What can we expect to see in the rental market in 2024?
Higher mortgage payments mean that more people are staying in rental accommodation for longer. However, there’s becoming a reduced supply of rental homes, with landlords contemplating whether to stay in the market due to tax and regulation challenges.
Increasing rents are likely to restrict renters’ ability to save and get onto the housing ladder. That, combined with falling house prices and reducing mortgage rates, will improve buy-to-let yields. This should see landlords start to return to the market, improving availability of rental homes and in turn could eventually bring rents down, but it will likely be a slow process.
This private rental market is a critical area due to the lack of available social housing. We need to make sure it’s vibrant and effective, while at the same time improving rental standards. This is the focus of the rental reform bill that’s going through Parliament this year.
What will 2024 look like for house builders?
Due to tightening customer demand towards the end of 2023, building forecasts had not been due to rise this year, with JLL forecasting 150,000 construction starts in 2024 – the same number of starts that there were in 2023. At the end of last year, JLL also predicted that the rate of housing undersupply will get steadily larger, with a cumulative shortfall of 720,000 homes between 2023 and 2028.1
However, there is now growing optimism that reduced mortgage rates are leading to increased affordability, and that stable new house prices might stimulate an uptick in 2024 construction figures. It will be a slow transition, but confidence appears to be returning to the market.

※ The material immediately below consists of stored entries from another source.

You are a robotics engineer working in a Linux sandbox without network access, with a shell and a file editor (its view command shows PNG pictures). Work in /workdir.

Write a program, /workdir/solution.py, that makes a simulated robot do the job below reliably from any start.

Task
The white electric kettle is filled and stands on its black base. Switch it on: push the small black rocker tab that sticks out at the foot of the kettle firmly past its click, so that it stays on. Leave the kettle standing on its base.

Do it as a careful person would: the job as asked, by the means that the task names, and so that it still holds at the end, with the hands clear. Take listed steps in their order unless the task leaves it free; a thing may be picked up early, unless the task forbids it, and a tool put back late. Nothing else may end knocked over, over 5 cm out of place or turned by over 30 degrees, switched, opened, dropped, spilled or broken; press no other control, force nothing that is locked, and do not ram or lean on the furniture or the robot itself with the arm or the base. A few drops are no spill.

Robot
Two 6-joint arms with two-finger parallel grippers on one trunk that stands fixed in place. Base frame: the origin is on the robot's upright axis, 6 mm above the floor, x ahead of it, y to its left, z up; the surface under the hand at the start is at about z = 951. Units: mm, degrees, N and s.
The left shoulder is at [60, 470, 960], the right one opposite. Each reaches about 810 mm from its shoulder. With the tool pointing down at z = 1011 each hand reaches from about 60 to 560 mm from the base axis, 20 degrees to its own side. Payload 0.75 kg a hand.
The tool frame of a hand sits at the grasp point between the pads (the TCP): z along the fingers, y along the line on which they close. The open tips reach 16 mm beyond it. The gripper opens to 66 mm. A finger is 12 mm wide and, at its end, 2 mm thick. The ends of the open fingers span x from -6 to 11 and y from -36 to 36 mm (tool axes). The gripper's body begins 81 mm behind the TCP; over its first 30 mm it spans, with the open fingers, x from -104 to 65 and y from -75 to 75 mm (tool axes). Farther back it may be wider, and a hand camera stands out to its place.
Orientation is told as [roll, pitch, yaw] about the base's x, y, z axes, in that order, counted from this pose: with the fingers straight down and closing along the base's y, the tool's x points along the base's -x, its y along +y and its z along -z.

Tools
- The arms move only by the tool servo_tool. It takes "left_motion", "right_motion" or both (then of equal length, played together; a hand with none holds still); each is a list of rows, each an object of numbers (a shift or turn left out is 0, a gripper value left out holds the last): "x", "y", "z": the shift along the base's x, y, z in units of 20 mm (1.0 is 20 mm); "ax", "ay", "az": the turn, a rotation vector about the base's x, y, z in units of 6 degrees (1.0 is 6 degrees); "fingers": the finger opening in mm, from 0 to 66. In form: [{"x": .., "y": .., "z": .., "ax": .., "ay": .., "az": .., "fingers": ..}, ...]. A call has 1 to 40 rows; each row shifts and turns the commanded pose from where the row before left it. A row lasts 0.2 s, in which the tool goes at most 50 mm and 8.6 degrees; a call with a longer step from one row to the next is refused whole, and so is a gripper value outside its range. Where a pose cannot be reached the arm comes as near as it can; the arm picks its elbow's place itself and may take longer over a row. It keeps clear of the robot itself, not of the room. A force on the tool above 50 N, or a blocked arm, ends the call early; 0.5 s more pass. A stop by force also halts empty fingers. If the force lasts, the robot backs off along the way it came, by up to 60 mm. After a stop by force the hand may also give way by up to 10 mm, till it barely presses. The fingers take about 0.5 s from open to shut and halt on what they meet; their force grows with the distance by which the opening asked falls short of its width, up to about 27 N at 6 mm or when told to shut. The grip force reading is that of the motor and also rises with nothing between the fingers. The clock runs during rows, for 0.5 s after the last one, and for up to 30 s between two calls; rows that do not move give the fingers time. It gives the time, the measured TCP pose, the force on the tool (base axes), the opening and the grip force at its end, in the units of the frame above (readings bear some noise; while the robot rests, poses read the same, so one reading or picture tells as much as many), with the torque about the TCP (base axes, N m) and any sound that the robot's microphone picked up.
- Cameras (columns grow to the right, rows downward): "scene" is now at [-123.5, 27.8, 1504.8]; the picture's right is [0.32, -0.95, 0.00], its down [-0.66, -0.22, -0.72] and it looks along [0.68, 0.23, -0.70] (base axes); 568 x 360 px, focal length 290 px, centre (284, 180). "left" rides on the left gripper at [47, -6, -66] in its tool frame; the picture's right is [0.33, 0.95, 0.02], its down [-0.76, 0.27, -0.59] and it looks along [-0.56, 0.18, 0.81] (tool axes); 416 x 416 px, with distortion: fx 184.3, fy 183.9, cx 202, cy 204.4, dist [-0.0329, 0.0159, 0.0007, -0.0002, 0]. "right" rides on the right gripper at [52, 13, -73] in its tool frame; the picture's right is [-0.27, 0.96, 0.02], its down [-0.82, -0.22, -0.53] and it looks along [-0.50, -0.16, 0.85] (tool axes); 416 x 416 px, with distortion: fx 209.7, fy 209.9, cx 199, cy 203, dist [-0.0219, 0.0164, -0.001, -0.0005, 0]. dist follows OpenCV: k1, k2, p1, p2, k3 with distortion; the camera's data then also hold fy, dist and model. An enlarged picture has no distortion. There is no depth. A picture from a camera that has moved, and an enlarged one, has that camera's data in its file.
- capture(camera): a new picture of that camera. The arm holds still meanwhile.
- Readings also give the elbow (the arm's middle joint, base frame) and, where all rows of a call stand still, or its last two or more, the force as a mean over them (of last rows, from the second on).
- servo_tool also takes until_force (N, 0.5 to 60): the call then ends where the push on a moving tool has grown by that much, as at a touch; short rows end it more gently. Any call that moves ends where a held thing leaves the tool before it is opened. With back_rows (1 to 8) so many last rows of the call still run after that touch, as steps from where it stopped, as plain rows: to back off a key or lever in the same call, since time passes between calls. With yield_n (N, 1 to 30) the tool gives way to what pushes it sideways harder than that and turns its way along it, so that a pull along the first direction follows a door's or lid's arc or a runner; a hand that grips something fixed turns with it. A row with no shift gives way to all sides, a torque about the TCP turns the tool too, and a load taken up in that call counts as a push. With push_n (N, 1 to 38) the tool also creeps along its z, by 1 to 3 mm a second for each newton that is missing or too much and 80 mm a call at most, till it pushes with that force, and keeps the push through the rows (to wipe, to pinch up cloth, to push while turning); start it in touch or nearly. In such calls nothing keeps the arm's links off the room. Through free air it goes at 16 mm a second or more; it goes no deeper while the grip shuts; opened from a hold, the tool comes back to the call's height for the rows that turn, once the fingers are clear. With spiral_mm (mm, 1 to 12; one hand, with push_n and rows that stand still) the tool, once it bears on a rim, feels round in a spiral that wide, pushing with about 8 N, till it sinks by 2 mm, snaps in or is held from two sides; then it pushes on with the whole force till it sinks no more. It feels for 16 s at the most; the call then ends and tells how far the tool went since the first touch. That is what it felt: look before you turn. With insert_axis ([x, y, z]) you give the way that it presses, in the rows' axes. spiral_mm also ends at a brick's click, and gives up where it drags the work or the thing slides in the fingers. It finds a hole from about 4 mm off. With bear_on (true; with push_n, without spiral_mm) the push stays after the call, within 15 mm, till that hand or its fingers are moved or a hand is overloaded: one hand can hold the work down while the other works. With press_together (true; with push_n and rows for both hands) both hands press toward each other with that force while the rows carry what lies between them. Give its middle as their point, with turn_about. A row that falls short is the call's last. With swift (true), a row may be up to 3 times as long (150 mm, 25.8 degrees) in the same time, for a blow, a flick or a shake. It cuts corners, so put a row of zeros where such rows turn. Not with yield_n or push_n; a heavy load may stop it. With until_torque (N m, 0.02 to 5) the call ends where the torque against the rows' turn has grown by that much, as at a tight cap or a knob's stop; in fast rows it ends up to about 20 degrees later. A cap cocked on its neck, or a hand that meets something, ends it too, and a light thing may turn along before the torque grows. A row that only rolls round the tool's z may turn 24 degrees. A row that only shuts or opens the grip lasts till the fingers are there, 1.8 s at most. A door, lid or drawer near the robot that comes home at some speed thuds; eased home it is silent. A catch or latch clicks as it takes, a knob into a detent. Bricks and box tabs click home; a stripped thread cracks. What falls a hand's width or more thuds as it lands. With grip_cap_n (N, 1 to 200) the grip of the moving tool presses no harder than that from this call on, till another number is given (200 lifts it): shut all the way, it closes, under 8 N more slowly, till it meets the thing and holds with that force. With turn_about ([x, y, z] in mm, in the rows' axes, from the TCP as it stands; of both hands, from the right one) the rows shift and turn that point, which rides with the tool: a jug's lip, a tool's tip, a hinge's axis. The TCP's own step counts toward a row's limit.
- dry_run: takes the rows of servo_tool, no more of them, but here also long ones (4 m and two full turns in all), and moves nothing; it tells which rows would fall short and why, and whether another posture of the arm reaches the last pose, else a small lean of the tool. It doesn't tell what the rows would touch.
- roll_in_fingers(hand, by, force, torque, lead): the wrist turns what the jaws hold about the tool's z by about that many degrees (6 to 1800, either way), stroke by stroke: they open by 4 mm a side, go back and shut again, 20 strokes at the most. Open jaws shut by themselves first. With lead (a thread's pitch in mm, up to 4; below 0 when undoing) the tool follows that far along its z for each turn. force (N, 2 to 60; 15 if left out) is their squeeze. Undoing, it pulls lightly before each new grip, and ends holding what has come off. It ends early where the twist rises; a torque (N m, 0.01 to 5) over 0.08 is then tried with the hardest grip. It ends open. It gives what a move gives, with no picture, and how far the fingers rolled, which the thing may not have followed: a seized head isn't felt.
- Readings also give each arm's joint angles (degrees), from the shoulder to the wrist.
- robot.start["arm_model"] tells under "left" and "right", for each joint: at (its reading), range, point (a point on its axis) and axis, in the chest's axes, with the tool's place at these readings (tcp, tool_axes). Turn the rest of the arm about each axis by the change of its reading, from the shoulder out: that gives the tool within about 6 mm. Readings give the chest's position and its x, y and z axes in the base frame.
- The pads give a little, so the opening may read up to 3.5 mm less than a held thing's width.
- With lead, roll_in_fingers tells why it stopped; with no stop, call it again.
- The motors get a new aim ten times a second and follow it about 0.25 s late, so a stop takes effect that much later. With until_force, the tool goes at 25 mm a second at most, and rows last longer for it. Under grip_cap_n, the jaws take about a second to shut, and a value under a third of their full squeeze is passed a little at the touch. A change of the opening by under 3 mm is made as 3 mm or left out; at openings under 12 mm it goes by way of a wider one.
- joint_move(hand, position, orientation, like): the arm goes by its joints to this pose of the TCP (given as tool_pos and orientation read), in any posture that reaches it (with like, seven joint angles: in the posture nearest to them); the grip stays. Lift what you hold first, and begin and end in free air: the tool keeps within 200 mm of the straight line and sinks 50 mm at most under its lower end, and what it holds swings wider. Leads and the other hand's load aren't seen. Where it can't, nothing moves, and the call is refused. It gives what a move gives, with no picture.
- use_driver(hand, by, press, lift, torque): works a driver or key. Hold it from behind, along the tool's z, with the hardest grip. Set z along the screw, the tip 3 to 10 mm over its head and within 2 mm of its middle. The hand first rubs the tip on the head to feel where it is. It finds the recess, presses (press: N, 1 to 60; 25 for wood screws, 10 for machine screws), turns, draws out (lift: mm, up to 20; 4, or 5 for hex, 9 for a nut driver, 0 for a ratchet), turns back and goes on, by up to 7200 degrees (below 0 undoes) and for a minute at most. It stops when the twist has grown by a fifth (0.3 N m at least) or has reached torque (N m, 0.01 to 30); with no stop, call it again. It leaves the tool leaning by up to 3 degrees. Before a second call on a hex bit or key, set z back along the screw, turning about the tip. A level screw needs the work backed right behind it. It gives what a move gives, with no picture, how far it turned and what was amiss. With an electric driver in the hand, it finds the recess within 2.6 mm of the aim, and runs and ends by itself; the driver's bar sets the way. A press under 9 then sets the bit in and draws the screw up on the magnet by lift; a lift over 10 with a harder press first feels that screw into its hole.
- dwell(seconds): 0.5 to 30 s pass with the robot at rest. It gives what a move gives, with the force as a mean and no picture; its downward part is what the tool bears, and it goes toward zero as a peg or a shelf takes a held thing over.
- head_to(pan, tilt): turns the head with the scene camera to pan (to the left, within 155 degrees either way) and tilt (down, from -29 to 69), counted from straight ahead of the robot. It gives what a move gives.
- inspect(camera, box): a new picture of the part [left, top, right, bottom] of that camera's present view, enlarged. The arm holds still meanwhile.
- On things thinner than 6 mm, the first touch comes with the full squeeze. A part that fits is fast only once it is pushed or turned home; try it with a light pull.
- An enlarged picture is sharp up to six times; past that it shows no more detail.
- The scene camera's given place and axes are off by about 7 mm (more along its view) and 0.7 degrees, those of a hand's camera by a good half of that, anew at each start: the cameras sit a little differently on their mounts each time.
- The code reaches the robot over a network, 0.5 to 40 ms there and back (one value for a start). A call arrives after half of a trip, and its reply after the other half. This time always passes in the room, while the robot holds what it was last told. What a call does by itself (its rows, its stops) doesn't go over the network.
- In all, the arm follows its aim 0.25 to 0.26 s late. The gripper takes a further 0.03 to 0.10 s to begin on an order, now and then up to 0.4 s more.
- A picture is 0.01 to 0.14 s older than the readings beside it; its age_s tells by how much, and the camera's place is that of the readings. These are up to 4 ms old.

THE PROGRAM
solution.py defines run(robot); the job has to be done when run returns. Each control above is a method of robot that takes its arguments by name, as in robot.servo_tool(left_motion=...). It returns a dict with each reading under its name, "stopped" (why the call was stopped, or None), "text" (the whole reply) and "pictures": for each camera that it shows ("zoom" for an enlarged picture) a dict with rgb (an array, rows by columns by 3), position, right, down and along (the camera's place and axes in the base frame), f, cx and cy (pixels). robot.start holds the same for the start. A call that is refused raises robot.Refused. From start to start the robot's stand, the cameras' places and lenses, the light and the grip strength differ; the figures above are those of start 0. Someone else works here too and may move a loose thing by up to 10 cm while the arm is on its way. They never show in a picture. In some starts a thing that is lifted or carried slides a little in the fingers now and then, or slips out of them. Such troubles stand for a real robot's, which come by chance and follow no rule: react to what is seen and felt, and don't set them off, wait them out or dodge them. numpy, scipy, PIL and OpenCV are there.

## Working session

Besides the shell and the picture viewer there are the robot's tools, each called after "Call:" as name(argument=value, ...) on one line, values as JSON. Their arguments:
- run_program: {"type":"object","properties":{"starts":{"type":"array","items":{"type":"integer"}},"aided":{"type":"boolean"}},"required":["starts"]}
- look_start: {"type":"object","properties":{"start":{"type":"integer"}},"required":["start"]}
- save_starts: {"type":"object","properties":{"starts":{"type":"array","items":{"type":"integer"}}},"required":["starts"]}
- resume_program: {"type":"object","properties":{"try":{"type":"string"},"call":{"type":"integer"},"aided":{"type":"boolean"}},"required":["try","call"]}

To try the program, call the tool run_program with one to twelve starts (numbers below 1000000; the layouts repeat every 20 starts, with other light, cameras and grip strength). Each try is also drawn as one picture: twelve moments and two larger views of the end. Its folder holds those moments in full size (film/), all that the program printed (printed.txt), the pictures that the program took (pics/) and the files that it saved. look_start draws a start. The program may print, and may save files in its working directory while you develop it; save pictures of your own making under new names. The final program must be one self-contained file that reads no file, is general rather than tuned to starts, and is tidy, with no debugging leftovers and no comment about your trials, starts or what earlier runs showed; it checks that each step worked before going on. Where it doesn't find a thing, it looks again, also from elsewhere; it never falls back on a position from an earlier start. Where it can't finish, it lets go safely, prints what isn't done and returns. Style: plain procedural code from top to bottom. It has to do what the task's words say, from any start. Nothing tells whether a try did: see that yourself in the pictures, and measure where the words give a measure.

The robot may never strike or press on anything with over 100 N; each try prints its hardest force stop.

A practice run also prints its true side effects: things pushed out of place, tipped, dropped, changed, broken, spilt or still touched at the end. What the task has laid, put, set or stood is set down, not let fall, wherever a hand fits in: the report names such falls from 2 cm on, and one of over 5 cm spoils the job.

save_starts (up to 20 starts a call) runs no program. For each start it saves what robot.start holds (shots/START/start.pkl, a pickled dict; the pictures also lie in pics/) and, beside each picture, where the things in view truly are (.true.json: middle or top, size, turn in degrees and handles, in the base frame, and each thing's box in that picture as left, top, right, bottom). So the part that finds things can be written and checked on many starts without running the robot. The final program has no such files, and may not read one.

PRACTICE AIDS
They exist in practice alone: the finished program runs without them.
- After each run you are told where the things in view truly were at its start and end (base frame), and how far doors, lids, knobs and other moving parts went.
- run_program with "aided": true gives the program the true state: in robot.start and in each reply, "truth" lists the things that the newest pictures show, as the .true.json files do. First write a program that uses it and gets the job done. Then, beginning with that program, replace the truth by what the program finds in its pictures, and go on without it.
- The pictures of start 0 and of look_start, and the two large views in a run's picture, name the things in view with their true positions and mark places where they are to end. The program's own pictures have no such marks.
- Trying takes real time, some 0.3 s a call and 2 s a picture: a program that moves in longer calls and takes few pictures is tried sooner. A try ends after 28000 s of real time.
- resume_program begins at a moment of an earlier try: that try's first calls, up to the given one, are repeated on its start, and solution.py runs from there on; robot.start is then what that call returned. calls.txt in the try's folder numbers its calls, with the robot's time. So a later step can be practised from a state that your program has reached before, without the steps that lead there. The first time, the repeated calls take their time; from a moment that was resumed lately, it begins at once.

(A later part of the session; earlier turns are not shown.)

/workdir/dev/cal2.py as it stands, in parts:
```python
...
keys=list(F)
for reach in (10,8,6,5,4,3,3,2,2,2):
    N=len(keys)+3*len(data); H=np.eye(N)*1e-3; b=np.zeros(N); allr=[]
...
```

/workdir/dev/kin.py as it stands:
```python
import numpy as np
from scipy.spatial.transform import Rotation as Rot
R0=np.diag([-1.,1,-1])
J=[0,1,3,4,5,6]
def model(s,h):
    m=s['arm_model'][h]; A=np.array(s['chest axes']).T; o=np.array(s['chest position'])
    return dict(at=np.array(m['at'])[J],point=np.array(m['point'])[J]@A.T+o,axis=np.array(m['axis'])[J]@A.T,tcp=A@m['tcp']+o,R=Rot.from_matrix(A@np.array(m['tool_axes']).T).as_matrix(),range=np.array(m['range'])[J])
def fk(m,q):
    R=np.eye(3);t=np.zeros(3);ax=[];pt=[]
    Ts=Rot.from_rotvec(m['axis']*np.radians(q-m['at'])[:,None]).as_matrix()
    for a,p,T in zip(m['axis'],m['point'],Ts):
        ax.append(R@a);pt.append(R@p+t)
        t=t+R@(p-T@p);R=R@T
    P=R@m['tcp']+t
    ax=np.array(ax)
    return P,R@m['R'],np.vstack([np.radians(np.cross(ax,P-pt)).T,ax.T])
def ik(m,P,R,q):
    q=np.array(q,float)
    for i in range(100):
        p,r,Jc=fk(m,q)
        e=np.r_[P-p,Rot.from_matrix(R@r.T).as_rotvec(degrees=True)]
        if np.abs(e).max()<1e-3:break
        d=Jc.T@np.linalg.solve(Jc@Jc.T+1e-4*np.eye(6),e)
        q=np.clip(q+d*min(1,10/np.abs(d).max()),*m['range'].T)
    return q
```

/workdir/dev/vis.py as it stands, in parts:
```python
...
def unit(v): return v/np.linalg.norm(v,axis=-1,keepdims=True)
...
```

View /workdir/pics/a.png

Many housebuilders will also be conscious that, from next year, it is expected that all new homes in England will need to be built to the Future Homes Standard. This means ensuring that homes built from 2025 onwards have the equivalent of 75-80% less carbon emissions than homes built to 2013 standards.
Some of the measures that new homes will be equipped with to meet the Future Homes Standard include improved insulation, air source or ground source heat pumps, and triple glazing in windows. The cost of these additions range between an additional £5,000 – £10,000 per home, so housebuilders will need to absorb these costs somewhere. This could mean more pressure on their margins, or impact the price they pay for land.2 2024 may be a year of continued preparation for housebuilders before the new standard kicks in.